On Fri, Oct 21, 2016 at 08:03:53PM +0200, Tinu Weber wrote:
On Fri, Oct 21, 2016 at 17:20:53 +0000, Alive 4ever wrote:
[...] It seems that the local pacman databases are just subdirectories with text files (desc, files) and gzipped text (mtree). No wonder why local pacman databases tend to slow down over time and need to be optimized periodically. This is a little contradictory: if it is just directories with text files (plain or compressed), how does it need "periodical optimisation"? What is optimised? And how? Local text files uses the underlying filesystem capability to optimize. Currently, pacman package includes a ``pacman-optimize`` script to do manual periodic local database optimization.
Invoking ``pacman-optimize --help`` should give you a hint that pacman developers recognize that there is a problem with many small files: filesystem fragmentation. Basically, the optimization is just file system rotation.

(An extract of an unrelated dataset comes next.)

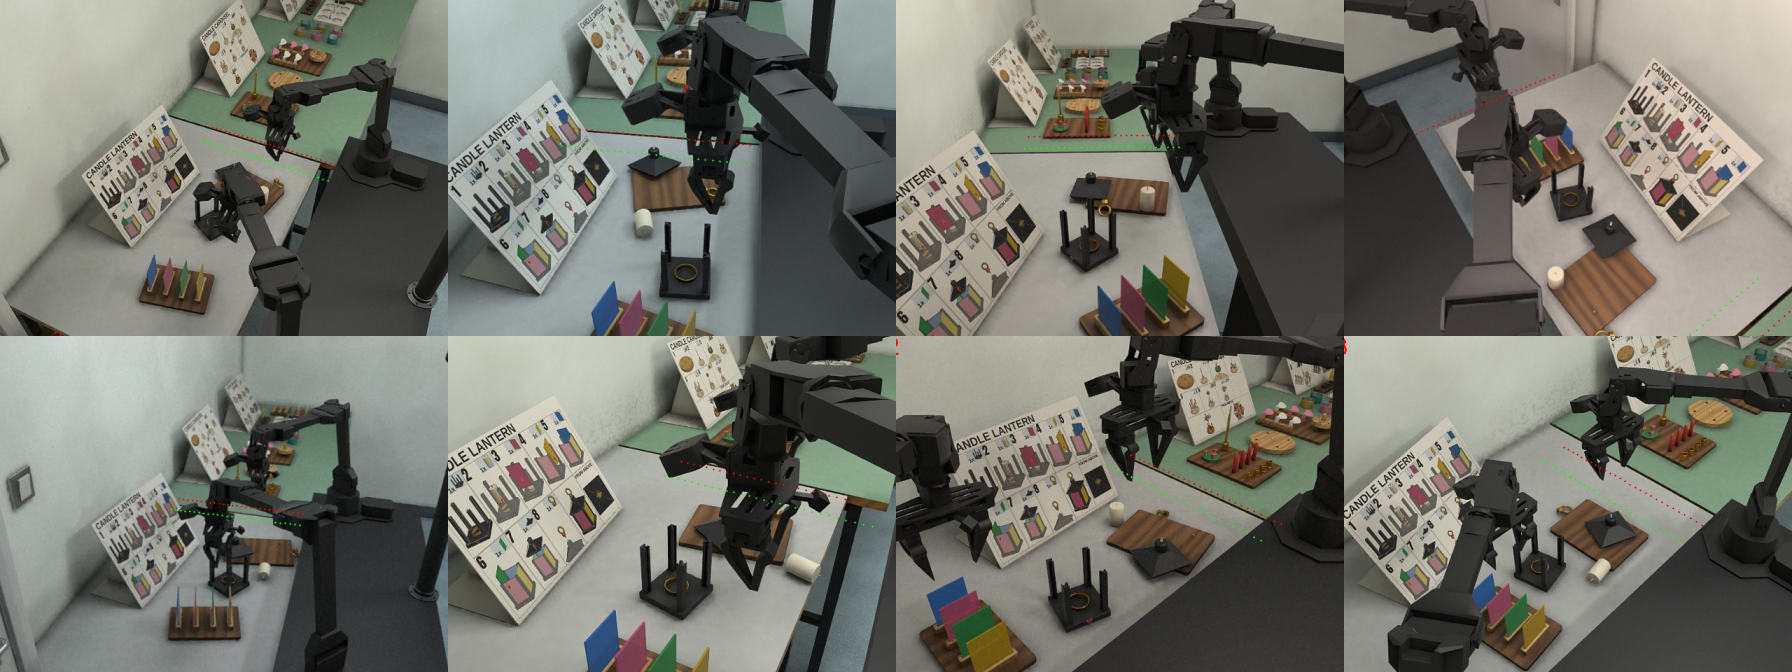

The old databases are archived into tar files in the tmp, the local database is moved/renamed, the tar archive of local database is extracted back to its original location. If everything goes fine, the renamed old database is deleted.
This would provide faster access for local database as sql databases are optimized for fast access. This just adds complexity, and for what? Marginal performance gain (if at all? honestly, `pacman -Q` runs almost instantly here).
Filesystem fragmentation is no problem for faster disk.